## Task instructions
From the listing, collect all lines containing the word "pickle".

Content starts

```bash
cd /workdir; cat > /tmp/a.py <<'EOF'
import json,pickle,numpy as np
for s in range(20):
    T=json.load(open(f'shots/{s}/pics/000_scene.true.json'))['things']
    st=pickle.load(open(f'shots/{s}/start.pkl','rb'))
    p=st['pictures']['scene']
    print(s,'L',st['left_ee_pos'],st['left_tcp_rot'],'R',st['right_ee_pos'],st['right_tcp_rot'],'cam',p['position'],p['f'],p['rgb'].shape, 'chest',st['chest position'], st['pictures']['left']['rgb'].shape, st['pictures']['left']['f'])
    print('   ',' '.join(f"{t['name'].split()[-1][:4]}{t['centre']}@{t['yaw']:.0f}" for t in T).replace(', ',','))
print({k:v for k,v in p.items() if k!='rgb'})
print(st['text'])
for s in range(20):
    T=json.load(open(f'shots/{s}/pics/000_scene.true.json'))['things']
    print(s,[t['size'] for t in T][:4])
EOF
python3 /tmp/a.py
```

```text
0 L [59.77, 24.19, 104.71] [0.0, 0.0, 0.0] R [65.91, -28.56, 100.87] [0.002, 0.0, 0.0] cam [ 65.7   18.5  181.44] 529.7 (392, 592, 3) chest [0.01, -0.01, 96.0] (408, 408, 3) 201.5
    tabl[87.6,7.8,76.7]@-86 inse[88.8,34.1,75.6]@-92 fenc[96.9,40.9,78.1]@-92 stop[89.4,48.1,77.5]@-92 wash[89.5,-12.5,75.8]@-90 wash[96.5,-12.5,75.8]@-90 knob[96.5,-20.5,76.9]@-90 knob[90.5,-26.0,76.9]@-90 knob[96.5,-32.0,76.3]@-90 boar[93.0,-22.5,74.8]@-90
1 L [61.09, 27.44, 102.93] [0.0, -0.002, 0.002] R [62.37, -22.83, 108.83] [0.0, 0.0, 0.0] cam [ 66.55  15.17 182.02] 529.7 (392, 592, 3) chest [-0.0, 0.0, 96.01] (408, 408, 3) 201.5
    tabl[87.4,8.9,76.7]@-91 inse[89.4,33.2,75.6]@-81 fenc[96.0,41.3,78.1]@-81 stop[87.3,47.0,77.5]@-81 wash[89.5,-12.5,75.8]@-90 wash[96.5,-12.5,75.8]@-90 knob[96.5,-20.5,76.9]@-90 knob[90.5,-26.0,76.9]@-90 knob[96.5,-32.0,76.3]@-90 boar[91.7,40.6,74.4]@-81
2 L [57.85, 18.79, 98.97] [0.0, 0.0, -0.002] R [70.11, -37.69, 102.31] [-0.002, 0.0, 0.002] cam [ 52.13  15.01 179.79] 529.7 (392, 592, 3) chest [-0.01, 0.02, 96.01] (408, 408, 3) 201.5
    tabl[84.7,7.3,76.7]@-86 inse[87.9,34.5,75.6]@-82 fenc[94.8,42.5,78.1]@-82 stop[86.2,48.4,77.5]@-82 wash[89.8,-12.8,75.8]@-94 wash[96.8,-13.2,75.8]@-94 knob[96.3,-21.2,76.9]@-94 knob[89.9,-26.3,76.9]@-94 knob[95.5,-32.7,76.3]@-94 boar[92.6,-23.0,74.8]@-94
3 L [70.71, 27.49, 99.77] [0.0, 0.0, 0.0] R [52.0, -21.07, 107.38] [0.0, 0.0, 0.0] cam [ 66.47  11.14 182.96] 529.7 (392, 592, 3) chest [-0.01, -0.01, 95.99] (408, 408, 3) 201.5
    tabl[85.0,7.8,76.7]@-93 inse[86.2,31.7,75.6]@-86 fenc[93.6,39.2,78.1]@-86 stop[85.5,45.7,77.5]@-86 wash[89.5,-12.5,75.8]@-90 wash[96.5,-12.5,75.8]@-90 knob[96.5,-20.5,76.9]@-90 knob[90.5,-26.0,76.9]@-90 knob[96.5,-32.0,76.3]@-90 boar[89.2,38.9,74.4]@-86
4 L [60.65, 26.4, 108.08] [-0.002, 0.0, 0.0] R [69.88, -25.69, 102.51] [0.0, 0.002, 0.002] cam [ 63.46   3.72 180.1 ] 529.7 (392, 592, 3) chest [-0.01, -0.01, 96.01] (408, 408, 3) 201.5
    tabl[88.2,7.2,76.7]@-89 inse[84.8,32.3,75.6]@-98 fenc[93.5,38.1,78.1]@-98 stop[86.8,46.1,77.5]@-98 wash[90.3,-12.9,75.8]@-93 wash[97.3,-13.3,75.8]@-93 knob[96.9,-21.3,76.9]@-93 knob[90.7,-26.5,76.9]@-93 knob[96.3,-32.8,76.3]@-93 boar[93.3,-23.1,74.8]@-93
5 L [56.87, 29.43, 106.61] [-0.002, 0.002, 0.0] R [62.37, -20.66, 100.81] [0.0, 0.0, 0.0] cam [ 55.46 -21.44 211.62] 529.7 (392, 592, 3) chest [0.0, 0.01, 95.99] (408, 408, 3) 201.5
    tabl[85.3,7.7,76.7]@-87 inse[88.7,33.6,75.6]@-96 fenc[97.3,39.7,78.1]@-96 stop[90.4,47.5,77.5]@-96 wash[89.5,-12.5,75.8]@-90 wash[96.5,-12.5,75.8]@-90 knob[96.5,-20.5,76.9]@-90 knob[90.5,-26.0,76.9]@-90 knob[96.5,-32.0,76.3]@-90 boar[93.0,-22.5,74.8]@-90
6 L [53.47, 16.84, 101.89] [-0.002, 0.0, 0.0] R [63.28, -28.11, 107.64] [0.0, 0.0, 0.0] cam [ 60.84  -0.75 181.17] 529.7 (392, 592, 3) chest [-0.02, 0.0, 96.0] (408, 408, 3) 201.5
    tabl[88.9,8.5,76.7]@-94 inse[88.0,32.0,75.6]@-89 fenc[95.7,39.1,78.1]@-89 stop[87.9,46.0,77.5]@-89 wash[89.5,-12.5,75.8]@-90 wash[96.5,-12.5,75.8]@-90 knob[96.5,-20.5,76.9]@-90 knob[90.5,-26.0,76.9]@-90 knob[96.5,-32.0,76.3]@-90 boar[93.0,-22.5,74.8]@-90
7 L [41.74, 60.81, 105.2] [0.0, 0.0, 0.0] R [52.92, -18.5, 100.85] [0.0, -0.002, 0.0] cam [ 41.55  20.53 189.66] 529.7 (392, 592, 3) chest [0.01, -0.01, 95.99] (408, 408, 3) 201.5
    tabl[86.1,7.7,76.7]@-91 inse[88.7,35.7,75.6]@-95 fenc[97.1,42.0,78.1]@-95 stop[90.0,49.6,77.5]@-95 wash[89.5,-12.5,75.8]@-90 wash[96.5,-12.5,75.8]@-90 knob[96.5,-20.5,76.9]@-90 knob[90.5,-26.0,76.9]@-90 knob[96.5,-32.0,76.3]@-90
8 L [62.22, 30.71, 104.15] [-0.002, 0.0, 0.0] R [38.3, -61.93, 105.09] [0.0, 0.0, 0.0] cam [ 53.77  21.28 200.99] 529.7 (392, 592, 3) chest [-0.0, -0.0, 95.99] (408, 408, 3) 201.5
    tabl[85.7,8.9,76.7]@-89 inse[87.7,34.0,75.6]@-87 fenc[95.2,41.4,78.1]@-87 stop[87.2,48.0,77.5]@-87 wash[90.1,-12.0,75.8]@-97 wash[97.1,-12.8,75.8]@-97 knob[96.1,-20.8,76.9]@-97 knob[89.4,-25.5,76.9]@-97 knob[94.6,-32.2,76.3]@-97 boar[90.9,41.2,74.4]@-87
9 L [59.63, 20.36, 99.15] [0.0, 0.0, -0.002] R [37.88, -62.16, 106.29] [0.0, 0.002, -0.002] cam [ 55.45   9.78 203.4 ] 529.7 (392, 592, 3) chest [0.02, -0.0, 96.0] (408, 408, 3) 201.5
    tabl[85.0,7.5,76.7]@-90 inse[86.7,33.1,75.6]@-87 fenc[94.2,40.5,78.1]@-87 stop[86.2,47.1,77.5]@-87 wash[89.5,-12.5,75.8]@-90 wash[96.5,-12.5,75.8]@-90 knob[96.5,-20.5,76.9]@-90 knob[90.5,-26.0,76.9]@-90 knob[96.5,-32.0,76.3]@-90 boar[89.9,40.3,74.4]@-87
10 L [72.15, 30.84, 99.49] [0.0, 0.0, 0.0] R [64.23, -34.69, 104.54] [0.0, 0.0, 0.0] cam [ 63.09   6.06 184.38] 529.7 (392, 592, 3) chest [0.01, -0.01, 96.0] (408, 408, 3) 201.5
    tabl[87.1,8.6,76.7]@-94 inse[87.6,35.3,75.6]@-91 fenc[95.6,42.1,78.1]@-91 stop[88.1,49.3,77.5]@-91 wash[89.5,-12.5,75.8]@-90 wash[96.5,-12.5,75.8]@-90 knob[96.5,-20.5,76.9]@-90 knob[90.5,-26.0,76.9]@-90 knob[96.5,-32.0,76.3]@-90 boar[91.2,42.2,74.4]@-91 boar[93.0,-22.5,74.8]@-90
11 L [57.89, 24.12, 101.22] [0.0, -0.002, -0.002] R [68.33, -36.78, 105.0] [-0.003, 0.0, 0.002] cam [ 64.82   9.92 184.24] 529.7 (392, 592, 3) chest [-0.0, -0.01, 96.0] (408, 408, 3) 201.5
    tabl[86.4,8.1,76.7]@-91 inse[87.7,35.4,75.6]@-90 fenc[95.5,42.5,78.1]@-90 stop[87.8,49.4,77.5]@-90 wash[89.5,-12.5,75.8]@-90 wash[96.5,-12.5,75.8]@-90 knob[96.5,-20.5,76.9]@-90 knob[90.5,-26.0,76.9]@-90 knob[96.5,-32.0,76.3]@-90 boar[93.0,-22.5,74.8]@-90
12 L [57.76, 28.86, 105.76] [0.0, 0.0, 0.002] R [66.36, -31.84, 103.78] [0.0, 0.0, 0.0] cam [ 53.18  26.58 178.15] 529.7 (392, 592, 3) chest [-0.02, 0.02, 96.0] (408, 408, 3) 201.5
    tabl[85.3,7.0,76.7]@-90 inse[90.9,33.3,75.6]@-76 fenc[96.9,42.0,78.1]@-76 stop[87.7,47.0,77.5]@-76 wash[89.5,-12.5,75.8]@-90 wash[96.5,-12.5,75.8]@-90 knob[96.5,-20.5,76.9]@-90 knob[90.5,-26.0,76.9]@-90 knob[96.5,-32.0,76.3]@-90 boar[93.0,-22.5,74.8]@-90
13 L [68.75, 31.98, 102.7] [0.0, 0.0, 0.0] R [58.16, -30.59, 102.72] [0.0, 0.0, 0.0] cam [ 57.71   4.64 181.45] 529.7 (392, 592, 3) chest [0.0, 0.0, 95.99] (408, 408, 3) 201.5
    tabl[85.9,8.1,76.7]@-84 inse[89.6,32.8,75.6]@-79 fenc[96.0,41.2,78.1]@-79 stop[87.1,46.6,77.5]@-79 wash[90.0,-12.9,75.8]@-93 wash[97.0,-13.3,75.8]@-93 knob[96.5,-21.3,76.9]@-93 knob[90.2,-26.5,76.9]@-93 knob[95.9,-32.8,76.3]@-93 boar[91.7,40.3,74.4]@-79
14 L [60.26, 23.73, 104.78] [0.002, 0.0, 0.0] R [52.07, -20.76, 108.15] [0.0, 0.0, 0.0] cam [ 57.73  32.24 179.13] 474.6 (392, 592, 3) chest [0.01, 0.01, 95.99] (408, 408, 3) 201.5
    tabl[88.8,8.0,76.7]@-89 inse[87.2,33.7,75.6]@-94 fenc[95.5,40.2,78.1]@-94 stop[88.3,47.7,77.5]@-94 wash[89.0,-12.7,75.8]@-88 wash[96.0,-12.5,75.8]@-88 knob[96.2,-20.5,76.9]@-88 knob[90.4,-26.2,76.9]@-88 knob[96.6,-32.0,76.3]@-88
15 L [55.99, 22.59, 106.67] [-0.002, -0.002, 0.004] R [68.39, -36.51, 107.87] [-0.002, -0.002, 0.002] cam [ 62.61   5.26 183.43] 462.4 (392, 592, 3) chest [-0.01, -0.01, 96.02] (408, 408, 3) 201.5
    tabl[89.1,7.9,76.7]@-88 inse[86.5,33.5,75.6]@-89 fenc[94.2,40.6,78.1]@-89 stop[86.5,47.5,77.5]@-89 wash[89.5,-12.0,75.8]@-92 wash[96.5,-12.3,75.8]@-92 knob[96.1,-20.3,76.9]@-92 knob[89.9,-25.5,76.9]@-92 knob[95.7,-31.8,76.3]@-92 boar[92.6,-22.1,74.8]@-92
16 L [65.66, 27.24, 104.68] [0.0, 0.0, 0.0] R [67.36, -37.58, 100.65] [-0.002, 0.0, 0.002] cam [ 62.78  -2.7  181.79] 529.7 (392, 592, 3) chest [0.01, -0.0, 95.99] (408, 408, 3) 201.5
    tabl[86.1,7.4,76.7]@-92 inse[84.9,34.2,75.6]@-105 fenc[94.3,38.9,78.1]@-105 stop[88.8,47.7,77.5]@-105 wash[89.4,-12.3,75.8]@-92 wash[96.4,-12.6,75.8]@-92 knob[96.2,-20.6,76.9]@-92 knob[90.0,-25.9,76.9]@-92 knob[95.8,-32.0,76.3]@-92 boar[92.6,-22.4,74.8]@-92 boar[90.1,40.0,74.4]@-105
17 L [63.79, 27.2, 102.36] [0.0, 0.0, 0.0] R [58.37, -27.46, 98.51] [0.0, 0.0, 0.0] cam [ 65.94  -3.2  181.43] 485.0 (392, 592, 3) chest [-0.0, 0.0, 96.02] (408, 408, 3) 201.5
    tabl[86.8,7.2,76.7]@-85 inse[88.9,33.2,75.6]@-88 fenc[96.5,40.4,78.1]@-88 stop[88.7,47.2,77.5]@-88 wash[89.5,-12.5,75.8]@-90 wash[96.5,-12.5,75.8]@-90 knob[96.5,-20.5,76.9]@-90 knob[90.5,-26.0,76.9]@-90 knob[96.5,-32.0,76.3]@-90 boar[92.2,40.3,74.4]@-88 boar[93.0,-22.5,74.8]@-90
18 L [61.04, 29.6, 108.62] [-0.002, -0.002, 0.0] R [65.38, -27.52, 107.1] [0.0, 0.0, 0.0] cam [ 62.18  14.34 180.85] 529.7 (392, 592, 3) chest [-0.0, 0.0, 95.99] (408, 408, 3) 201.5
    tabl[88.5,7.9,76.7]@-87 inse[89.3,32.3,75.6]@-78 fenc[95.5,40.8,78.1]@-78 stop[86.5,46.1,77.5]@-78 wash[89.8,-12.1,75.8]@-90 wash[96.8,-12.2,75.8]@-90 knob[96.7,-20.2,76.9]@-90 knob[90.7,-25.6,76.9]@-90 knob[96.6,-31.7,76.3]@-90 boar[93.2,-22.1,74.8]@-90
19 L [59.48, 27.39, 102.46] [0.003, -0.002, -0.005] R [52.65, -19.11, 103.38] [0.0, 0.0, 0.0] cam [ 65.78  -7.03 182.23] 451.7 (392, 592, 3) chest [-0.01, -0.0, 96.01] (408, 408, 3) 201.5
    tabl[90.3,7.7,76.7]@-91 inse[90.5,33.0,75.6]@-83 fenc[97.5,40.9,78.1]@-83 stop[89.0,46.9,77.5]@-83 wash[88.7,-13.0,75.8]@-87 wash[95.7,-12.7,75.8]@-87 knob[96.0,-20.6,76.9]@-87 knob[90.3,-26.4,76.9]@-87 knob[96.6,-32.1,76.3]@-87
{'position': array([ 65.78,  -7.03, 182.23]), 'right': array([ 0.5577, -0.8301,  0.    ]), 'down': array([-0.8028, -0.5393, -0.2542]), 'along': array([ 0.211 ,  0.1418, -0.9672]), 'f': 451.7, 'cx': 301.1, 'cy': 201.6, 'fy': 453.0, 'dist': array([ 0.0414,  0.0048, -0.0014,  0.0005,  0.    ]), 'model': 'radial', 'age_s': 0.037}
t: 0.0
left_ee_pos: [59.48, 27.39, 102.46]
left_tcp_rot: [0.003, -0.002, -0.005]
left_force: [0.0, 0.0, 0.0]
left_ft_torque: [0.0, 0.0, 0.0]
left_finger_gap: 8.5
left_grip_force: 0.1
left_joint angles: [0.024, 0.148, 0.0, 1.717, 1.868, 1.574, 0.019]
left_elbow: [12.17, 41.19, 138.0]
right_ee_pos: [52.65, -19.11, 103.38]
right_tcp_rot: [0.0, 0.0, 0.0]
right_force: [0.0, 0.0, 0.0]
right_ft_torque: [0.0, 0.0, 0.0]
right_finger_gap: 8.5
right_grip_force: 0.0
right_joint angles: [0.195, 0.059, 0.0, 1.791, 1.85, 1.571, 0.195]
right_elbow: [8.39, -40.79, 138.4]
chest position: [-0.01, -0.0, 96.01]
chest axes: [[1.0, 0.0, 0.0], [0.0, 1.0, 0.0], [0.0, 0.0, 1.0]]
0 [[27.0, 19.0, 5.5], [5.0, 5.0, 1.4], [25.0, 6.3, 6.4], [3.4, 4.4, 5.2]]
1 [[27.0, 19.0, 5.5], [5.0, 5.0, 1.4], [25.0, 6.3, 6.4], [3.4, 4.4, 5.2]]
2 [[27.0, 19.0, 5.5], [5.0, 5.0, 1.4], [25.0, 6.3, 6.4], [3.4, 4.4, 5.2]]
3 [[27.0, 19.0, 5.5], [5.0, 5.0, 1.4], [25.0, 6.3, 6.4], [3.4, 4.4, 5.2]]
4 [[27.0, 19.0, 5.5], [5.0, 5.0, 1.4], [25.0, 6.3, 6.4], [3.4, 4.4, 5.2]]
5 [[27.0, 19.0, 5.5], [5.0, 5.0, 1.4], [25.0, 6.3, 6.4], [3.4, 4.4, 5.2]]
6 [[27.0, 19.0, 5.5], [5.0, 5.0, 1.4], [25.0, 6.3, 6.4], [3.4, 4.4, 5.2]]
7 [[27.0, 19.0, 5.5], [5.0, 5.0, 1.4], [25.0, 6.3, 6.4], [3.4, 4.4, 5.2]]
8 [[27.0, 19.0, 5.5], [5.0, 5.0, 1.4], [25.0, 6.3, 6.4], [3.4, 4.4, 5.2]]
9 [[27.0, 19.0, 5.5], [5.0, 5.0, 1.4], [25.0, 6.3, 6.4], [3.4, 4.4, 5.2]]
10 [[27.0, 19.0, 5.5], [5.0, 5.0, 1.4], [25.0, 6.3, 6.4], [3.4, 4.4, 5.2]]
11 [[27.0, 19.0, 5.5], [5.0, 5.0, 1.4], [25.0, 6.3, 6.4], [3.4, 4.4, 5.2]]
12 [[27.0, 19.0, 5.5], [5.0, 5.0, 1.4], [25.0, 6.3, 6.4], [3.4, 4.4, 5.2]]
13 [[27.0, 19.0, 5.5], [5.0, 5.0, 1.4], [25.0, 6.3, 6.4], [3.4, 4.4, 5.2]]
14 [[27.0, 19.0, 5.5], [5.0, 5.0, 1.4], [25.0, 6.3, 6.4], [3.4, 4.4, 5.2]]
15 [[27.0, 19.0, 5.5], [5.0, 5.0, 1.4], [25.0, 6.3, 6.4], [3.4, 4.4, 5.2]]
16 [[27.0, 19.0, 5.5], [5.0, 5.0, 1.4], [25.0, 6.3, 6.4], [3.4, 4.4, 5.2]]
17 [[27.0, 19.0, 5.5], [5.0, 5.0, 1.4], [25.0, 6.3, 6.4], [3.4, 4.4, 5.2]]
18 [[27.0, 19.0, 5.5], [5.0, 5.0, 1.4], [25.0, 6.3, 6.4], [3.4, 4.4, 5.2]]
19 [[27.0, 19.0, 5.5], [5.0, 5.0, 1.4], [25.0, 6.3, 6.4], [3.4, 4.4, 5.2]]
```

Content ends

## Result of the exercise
import json,pickle,numpy as np
    st=pickle.load(open(f'shots/{s}/start.pkl','rb'))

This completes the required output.